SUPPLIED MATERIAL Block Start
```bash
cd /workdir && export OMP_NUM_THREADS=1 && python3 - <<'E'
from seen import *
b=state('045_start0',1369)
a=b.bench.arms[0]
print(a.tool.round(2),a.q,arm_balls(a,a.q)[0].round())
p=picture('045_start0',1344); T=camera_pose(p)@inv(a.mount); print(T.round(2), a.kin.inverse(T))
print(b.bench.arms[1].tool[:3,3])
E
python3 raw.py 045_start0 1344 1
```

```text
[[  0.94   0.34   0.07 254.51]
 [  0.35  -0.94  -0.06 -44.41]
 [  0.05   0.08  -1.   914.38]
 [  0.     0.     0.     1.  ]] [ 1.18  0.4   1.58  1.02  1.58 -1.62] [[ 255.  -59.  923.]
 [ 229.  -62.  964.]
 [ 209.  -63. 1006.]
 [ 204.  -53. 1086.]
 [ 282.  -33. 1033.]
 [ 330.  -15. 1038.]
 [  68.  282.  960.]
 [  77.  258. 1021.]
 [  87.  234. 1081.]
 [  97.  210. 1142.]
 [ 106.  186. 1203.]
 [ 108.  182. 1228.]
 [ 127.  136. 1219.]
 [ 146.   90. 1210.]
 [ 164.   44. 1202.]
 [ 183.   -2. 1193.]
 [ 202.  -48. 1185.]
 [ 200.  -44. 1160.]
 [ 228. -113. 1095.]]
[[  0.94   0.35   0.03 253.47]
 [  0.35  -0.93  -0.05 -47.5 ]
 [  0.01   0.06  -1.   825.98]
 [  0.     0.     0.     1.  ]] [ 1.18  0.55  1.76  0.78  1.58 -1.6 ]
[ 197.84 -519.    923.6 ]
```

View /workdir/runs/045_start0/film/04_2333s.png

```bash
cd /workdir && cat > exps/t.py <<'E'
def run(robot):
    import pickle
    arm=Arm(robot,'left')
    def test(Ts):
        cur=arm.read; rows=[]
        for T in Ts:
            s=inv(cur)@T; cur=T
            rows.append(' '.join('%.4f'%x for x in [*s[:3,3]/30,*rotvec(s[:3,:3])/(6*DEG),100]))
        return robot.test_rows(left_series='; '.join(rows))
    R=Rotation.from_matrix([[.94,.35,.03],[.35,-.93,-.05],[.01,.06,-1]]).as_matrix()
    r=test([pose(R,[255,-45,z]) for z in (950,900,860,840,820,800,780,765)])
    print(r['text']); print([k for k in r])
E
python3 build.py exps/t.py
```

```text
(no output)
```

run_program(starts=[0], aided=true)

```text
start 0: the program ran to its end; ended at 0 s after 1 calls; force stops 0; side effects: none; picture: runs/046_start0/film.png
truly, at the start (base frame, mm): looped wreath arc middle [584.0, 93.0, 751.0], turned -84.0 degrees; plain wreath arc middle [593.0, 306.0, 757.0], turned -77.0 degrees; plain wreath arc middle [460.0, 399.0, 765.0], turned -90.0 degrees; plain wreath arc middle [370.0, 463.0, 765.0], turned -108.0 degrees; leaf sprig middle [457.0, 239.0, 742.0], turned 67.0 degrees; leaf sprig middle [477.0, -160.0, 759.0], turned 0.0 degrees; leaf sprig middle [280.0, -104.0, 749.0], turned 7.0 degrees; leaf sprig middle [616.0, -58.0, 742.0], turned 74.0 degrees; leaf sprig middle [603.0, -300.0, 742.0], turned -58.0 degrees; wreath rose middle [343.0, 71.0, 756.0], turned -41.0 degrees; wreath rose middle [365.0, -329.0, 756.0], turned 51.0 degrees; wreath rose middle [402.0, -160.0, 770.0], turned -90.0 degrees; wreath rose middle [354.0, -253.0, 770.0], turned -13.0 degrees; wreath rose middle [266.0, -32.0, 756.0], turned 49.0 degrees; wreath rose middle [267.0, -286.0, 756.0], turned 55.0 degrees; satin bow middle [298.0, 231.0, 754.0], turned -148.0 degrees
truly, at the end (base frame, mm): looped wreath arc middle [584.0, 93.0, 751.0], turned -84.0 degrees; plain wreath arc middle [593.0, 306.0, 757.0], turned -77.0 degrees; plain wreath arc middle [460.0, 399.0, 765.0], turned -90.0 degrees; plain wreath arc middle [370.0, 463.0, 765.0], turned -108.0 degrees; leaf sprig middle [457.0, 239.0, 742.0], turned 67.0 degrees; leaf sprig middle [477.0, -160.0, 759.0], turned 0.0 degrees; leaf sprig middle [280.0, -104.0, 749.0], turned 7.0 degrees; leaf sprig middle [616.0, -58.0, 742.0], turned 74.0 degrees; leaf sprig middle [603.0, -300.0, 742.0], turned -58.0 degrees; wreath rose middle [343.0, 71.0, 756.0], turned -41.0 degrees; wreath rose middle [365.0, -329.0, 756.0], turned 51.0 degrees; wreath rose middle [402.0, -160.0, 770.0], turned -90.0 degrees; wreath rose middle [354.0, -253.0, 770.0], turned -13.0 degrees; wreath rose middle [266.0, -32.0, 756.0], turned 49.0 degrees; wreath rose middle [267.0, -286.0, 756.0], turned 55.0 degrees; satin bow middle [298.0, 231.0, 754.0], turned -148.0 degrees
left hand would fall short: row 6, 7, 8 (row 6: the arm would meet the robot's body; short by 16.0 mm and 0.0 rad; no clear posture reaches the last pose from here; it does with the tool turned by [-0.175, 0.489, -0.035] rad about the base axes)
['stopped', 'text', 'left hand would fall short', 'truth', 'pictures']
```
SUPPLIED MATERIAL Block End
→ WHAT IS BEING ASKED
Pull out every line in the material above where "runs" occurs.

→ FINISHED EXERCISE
View /workdir/runs/045_start0/film/04_2333s.png
start 0: the program ran to its end; ended at 0 s after 1 calls; force stops 0; side effects: none; picture: runs/046_start0/film.png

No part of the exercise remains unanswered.